Marlene Dumas is a figurative artist, almost all her paintings are portraits of people or anyway focused on the human figure. There is no background, no scenery, no point of view, everything is focused on the expression of the faces or on the importance of gestures. However the expressive power of her art doesn’t require human features, as evidenced by the extraordinary picture Mindblocks: stone blocks that give an immediate feeling of anguish, but a glimpse of escape. There is hope, as long as we let go our “mental blocks” and liberate the imagination.
The exhibition at the Tate Modern condenses the integrity of a trajectory that began in the seventies, owing to her now becoming one of the most respected names in art today as well as one of the most quoted. In 2008 she became the most expensive living woman artist when someone paid 4 million euros for a canvas entitled The Visitor. Five years before, her works were sold for 20,000 euros. There was something in her dark expressionism which began to resonate in her time. It Marlene Dumas bothers to remember this fact, perhaps because this debate diverts attention from the contents of a complex and fascinating work, like an enigma that one faces a thousand times without finding a solution, which she talks of as her most prized possession.
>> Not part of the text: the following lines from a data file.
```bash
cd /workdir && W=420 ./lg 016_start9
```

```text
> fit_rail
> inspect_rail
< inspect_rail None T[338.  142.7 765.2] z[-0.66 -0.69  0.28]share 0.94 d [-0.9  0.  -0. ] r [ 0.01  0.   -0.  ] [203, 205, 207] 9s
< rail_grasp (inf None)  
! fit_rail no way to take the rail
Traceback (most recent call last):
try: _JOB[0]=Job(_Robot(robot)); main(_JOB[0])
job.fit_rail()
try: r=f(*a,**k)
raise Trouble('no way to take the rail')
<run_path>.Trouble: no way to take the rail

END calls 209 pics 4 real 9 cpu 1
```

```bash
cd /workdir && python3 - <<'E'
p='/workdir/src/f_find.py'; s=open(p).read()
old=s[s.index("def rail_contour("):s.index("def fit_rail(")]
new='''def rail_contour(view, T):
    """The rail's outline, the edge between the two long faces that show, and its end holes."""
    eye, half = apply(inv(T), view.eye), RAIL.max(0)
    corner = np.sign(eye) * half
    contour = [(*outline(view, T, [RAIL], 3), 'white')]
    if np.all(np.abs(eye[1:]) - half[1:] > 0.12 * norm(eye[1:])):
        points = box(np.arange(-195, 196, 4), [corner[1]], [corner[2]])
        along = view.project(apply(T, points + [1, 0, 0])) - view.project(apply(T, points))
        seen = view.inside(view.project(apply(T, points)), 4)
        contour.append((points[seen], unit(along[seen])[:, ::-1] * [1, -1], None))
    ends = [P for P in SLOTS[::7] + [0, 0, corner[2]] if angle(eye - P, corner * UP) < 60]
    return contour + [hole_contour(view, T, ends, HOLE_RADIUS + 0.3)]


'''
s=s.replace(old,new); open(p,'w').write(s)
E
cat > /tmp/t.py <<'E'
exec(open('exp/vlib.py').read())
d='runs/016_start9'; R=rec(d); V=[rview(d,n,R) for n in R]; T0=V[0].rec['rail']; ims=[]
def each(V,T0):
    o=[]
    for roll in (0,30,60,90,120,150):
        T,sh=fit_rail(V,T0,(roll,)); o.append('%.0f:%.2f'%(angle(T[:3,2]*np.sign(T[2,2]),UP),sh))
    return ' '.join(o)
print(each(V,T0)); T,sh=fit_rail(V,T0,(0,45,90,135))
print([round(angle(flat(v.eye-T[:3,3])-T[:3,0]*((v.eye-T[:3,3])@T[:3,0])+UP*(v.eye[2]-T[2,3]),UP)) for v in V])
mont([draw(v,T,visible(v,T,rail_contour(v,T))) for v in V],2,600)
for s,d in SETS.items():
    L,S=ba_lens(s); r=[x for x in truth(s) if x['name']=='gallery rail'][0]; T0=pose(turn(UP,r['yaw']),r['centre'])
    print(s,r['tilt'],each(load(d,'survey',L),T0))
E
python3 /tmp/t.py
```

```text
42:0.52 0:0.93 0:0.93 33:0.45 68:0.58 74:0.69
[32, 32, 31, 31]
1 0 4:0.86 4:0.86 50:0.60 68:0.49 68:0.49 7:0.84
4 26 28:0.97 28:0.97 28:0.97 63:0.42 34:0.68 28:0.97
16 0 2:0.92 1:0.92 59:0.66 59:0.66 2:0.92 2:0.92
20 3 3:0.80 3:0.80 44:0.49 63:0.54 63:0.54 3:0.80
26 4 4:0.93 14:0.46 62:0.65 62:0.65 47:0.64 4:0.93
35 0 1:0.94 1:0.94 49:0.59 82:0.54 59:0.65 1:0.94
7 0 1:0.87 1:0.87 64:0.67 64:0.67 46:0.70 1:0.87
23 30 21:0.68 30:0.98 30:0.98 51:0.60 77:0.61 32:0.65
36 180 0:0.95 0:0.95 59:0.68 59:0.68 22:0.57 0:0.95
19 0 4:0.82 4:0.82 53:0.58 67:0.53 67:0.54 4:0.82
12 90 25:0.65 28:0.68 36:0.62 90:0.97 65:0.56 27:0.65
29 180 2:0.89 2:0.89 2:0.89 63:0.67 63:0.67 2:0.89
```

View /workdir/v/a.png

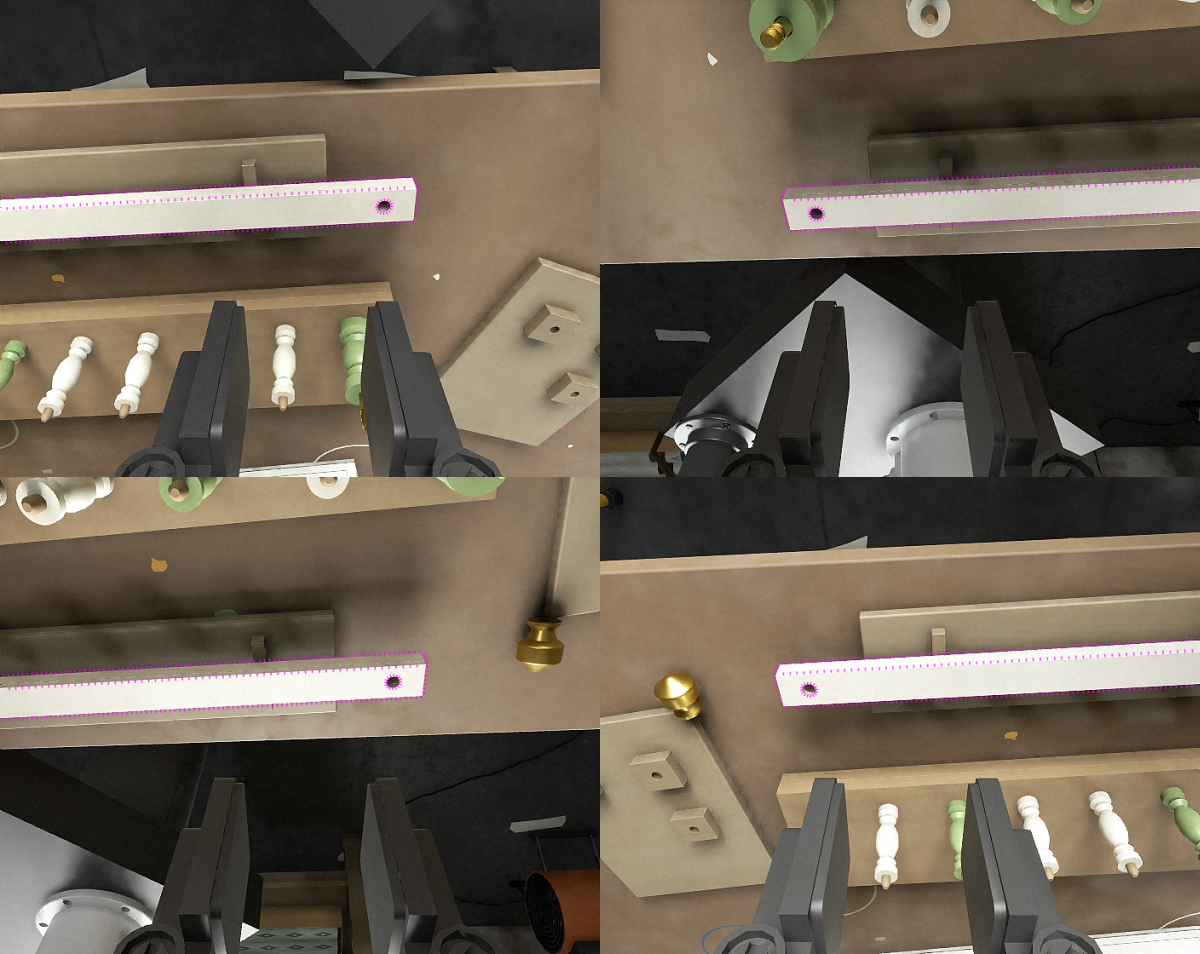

In the end the artistic and personal paths of these two great artists show us the way that artists, not only female, have to establish themselves is by leaving their small environment and measure themselves against the world at large without forgetting their roots, which always will influence the form of their artistic expressions. For women it has always been more complicated but Sonia Delaunay and Marlene Dumas, at different times, have attained this result and their exhibitions in London confirm it.